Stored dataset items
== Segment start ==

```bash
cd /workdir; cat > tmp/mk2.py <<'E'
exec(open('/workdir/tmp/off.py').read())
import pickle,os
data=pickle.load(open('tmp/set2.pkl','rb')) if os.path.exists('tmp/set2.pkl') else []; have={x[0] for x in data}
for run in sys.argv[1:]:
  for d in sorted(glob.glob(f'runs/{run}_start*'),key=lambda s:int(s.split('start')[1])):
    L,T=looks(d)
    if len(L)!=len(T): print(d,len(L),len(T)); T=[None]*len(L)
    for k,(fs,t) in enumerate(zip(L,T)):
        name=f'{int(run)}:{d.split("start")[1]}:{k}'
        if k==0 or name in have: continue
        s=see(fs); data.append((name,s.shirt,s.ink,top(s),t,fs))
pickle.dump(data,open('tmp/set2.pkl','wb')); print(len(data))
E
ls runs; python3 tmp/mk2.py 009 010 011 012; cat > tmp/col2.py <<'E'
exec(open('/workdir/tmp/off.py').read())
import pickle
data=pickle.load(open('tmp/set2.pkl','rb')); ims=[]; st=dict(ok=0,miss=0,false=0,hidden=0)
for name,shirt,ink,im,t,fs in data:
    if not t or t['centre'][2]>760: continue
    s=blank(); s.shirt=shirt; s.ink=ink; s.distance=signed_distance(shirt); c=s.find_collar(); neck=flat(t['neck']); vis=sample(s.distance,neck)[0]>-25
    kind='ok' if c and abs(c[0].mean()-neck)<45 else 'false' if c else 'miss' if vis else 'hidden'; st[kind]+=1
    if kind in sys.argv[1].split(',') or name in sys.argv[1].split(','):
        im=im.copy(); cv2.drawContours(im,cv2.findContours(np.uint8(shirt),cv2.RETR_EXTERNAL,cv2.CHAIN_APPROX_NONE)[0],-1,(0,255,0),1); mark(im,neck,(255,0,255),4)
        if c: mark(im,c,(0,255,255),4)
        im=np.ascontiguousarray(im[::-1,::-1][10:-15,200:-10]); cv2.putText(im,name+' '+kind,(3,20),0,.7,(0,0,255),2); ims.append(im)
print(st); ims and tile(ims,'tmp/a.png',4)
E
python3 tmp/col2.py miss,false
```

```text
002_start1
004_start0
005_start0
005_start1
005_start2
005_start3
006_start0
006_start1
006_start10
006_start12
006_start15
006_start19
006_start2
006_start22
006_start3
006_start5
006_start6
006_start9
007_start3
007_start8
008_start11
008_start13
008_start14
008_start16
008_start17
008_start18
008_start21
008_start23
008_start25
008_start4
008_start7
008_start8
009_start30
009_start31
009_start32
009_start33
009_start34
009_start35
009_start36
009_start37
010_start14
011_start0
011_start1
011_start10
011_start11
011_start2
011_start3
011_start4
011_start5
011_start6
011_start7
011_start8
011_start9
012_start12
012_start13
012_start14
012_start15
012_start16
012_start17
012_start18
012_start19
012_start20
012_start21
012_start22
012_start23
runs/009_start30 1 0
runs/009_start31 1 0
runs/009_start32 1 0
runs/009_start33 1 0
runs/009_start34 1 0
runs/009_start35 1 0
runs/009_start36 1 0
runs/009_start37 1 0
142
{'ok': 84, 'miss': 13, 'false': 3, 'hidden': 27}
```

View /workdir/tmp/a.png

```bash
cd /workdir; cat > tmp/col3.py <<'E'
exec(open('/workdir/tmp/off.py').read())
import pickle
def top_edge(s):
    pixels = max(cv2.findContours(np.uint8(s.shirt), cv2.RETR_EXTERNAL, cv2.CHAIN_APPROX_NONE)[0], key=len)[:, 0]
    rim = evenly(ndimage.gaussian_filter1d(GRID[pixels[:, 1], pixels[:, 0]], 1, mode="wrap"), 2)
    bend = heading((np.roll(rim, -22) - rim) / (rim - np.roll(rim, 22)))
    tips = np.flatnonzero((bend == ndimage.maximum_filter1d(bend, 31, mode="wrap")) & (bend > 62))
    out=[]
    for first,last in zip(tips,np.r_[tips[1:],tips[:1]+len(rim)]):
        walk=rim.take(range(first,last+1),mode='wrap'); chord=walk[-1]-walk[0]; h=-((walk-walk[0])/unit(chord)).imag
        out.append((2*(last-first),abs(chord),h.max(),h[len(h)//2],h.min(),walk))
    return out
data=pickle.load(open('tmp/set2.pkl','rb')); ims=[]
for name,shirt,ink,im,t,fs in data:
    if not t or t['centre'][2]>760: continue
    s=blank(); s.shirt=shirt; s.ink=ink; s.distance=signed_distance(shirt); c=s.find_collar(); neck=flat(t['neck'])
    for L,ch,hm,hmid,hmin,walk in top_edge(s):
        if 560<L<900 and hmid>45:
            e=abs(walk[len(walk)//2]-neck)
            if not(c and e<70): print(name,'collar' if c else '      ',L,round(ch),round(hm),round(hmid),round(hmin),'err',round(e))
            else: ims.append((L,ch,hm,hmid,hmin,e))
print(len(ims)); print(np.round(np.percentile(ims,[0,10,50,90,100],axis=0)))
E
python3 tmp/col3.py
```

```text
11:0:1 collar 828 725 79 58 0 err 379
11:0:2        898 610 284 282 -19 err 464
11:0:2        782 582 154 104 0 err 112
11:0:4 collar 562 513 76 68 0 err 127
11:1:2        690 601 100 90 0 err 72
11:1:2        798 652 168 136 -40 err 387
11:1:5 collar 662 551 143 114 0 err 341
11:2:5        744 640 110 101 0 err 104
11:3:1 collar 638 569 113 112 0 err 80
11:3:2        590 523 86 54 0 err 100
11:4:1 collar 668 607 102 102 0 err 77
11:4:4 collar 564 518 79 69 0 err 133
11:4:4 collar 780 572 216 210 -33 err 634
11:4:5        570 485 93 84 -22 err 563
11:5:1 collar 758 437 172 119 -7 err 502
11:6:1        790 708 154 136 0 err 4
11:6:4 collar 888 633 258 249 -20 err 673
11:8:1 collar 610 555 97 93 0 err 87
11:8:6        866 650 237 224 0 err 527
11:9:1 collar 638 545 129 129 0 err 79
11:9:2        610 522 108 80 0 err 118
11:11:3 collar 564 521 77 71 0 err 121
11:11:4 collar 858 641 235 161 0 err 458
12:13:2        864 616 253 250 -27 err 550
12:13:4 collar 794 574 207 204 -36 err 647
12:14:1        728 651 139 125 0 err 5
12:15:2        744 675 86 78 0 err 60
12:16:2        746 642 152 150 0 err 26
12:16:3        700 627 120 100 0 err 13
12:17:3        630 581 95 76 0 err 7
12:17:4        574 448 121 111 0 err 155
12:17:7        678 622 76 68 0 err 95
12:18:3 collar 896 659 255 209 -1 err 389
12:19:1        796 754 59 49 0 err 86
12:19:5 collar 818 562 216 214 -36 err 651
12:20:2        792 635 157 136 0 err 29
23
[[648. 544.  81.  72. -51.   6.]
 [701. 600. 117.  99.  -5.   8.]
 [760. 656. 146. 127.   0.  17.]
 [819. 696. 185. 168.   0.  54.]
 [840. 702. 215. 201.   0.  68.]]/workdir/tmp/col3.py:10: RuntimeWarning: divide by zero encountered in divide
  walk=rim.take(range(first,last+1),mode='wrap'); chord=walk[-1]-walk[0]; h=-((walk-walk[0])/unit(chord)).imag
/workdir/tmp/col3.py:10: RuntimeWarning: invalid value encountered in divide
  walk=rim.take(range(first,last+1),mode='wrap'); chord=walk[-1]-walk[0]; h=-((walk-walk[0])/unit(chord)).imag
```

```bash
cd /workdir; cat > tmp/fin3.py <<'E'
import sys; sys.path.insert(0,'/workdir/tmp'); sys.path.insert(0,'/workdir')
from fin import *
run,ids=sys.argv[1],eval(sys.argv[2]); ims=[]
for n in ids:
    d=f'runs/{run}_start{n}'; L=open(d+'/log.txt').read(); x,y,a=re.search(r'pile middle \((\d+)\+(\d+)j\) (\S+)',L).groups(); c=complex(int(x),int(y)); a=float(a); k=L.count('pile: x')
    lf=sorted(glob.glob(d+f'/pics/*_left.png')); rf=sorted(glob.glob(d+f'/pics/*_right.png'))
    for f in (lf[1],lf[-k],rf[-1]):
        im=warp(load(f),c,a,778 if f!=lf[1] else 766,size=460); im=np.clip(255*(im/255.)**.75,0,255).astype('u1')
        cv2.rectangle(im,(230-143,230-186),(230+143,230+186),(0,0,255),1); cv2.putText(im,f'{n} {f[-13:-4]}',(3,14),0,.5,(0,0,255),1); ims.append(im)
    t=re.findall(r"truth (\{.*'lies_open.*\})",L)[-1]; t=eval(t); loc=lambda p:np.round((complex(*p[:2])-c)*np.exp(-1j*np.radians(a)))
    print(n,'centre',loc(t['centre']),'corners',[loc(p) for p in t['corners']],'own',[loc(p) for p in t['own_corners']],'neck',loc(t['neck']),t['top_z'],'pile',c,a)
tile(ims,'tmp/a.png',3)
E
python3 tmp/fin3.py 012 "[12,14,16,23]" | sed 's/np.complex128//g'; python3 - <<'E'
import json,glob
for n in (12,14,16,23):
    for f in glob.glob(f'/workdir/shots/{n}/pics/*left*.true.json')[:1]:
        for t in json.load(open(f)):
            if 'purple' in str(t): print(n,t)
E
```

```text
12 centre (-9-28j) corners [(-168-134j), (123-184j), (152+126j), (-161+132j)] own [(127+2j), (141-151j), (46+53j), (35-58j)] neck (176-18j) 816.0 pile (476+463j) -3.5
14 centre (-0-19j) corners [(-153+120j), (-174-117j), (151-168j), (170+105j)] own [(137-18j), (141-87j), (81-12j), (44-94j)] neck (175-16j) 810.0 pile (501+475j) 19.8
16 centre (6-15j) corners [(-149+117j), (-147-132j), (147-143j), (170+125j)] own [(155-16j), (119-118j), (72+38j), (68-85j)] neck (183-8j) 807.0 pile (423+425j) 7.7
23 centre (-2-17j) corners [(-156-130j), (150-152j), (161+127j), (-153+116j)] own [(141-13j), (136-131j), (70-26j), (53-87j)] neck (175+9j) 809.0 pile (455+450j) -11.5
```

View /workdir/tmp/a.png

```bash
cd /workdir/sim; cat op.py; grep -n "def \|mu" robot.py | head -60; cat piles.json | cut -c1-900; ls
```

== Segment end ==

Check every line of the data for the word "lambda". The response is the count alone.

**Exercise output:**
2